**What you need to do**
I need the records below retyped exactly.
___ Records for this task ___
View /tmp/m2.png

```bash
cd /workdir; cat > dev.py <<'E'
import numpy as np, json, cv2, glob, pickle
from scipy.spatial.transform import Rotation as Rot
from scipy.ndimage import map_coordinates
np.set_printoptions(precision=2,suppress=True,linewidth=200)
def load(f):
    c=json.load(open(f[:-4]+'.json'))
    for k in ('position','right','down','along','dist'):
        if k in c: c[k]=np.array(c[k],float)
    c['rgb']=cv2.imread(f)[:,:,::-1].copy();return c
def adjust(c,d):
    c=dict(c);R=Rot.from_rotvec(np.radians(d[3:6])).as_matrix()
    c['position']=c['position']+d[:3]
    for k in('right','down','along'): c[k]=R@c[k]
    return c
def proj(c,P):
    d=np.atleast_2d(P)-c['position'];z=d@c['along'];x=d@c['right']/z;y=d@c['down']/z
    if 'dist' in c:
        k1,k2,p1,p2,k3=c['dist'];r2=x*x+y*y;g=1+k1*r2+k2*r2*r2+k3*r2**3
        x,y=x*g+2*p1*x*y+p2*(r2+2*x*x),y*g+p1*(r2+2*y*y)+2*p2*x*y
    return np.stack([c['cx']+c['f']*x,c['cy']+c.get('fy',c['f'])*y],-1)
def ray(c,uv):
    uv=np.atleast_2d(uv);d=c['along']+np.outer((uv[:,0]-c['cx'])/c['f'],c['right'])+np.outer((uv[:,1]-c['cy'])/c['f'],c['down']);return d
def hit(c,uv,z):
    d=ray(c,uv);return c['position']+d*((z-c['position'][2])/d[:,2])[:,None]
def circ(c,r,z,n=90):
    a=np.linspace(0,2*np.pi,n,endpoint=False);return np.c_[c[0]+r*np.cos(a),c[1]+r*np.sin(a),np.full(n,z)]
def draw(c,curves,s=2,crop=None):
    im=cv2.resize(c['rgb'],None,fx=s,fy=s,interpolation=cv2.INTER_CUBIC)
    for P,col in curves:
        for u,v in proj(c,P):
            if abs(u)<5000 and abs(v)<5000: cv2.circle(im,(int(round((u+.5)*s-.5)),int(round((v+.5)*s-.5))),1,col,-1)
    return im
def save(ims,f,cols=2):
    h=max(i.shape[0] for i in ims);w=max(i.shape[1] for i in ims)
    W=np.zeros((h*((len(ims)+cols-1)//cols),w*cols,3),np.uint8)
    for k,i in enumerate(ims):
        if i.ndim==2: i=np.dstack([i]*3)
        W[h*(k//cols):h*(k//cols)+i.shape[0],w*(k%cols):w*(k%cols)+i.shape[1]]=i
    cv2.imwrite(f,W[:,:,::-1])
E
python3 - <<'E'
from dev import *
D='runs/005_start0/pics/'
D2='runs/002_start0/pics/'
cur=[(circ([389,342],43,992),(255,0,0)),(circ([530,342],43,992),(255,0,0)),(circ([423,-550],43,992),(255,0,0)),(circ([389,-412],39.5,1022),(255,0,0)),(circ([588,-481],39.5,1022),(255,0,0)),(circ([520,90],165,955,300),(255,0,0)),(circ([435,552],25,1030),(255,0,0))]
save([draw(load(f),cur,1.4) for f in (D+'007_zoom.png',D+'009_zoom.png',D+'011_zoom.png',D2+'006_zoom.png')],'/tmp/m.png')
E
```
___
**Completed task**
View /tmp/m2.png

```bash
cd /workdir; cat > dev.py <<'E'
import numpy as np, json, cv2, glob, pickle
from scipy.spatial.transform import Rotation as Rot
from scipy.ndimage import map_coordinates
np.set_printoptions(precision=2,suppress=True,linewidth=200)
def load(f):
    c=json.load(open(f[:-4]+'.json'))
    for k in ('position','right','down','along','dist'):
        if k in c: c[k]=np.array(c[k],float)
    c['rgb']=cv2.imread(f)[:,:,::-1].copy();return c
def adjust(c,d):
    c=dict(c);R=Rot.from_rotvec(np.radians(d[3:6])).as_matrix()
    c['position']=c['position']+d[:3]
    for k in('right','down','along'): c[k]=R@c[k]
    return c
def proj(c,P):
    d=np.atleast_2d(P)-c['position'];z=d@c['along'];x=d@c['right']/z;y=d@c['down']/z
    if 'dist' in c:
        k1,k2,p1,p2,k3=c['dist'];r2=x*x+y*y;g=1+k1*r2+k2*r2*r2+k3*r2**3
        x,y=x*g+2*p1*x*y+p2*(r2+2*x*x),y*g+p1*(r2+2*y*y)+2*p2*x*y
    return np.stack([c['cx']+c['f']*x,c['cy']+c.get('fy',c['f'])*y],-1)
def ray(c,uv):
    uv=np.atleast_2d(uv);d=c['along']+np.outer((uv[:,0]-c['cx'])/c['f'],c['right'])+np.outer((uv[:,1]-c['cy'])/c['f'],c['down']);return d
def hit(c,uv,z):
    d=ray(c,uv);return c['position']+d*((z-c['position'][2])/d[:,2])[:,None]
def circ(c,r,z,n=90):
    a=np.linspace(0,2*np.pi,n,endpoint=False);return np.c_[c[0]+r*np.cos(a),c[1]+r*np.sin(a),np.full(n,z)]
def draw(c,curves,s=2,crop=None):
    im=cv2.resize(c['rgb'],None,fx=s,fy=s,interpolation=cv2.INTER_CUBIC)
    for P,col in curves:
        for u,v in proj(c,P):
            if abs(u)<5000 and abs(v)<5000: cv2.circle(im,(int(round((u+.5)*s-.5)),int(round((v+.5)*s-.5))),1,col,-1)
    return im
def save(ims,f,cols=2):
    h=max(i.shape[0] for i in ims);w=max(i.shape[1] for i in ims)
    W=np.zeros((h*((len(ims)+cols-1)//cols),w*cols,3),np.uint8)
    for k,i in enumerate(ims):
        if i.ndim==2: i=np.dstack([i]*3)
        W[h*(k//cols):h*(k//cols)+i.shape[0],w*(k%cols):w*(k%cols)+i.shape[1]]=i
    cv2.imwrite(f,W[:,:,::-1])
E
python3 - <<'E'
from dev import *
D='runs/005_start0/pics/'
D2='runs/002_start0/pics/'
cur=[(circ([389,342],43,992),(255,0,0)),(circ([530,342],43,992),(255,0,0)),(circ([423,-550],43,992),(255,0,0)),(circ([389,-412],39.5,1022),(255,0,0)),(circ([588,-481],39.5,1022),(255,0,0)),(circ([520,90],165,955,300),(255,0,0)),(circ([435,552],25,1030),(255,0,0))]
save([draw(load(f),cur,1.4) for f in (D+'007_zoom.png',D+'009_zoom.png',D+'011_zoom.png',D2+'006_zoom.png')],'/tmp/m.png')
E
```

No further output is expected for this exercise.